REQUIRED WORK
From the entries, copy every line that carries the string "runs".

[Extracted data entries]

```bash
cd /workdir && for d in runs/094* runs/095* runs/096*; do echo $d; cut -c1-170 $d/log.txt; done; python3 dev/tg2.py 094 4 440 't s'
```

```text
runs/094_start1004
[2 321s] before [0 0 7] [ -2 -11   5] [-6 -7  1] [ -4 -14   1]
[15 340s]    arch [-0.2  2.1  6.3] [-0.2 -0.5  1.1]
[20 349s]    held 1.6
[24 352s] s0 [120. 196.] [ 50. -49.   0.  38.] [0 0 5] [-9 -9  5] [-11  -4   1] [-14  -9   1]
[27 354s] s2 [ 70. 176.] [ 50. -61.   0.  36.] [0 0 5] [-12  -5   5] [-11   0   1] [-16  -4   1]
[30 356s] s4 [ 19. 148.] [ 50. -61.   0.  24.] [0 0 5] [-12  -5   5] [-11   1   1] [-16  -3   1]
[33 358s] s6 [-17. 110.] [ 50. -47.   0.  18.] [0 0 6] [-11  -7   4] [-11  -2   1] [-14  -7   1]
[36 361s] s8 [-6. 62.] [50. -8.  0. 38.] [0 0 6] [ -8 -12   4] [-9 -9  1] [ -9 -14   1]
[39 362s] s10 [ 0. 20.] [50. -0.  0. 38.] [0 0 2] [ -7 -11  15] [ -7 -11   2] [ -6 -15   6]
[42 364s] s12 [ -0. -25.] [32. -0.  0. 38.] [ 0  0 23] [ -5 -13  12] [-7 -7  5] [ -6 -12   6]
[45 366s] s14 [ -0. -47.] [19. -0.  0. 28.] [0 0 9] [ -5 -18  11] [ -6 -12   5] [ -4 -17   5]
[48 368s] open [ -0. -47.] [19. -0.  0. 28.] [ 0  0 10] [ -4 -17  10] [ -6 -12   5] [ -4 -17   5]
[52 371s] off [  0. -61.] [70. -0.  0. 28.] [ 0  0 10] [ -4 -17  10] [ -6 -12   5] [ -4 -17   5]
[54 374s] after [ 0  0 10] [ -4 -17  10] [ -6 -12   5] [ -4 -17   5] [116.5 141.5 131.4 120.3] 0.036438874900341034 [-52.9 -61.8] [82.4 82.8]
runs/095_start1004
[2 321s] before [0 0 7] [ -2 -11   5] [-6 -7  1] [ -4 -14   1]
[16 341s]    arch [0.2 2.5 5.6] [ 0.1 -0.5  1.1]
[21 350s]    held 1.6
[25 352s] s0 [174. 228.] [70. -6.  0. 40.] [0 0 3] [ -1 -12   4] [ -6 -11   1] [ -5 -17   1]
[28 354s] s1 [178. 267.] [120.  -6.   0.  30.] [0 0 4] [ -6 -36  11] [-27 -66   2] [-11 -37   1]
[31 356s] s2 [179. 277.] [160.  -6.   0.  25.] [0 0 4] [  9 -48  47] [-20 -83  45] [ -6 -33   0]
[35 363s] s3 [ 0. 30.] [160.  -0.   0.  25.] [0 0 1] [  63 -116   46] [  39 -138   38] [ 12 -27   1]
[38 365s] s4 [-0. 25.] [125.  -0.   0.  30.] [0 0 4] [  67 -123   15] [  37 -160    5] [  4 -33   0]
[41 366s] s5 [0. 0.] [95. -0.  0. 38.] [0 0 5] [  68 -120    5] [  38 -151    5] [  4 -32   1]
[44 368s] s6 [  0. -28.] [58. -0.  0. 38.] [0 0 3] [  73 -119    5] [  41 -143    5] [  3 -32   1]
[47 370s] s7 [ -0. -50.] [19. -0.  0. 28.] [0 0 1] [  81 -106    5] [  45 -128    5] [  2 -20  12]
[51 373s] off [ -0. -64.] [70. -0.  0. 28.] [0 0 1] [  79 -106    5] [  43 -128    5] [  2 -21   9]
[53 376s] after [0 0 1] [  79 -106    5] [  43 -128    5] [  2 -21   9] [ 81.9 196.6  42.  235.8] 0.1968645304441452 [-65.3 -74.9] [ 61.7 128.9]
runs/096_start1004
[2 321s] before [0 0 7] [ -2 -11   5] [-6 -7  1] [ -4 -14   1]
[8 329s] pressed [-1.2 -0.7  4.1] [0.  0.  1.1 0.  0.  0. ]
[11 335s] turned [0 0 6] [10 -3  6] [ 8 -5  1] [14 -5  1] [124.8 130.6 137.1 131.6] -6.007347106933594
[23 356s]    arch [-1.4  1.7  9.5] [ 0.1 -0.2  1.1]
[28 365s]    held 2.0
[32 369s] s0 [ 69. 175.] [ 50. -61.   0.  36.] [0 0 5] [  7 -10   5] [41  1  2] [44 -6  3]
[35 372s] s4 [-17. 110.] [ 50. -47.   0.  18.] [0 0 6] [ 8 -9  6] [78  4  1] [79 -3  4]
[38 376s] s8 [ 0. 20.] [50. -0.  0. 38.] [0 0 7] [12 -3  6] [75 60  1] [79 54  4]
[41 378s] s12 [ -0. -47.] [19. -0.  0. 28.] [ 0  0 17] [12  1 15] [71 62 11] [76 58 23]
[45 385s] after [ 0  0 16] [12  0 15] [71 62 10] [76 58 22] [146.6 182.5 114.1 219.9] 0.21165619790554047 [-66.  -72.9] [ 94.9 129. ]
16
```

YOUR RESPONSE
cd /workdir && for d in runs/094* runs/095* runs/096*; do echo $d; cut -c1-170 $d/log.txt; done; python3 dev/tg2.py 094 4 440 't s'
runs/094_start1004
runs/095_start1004
runs/096_start1004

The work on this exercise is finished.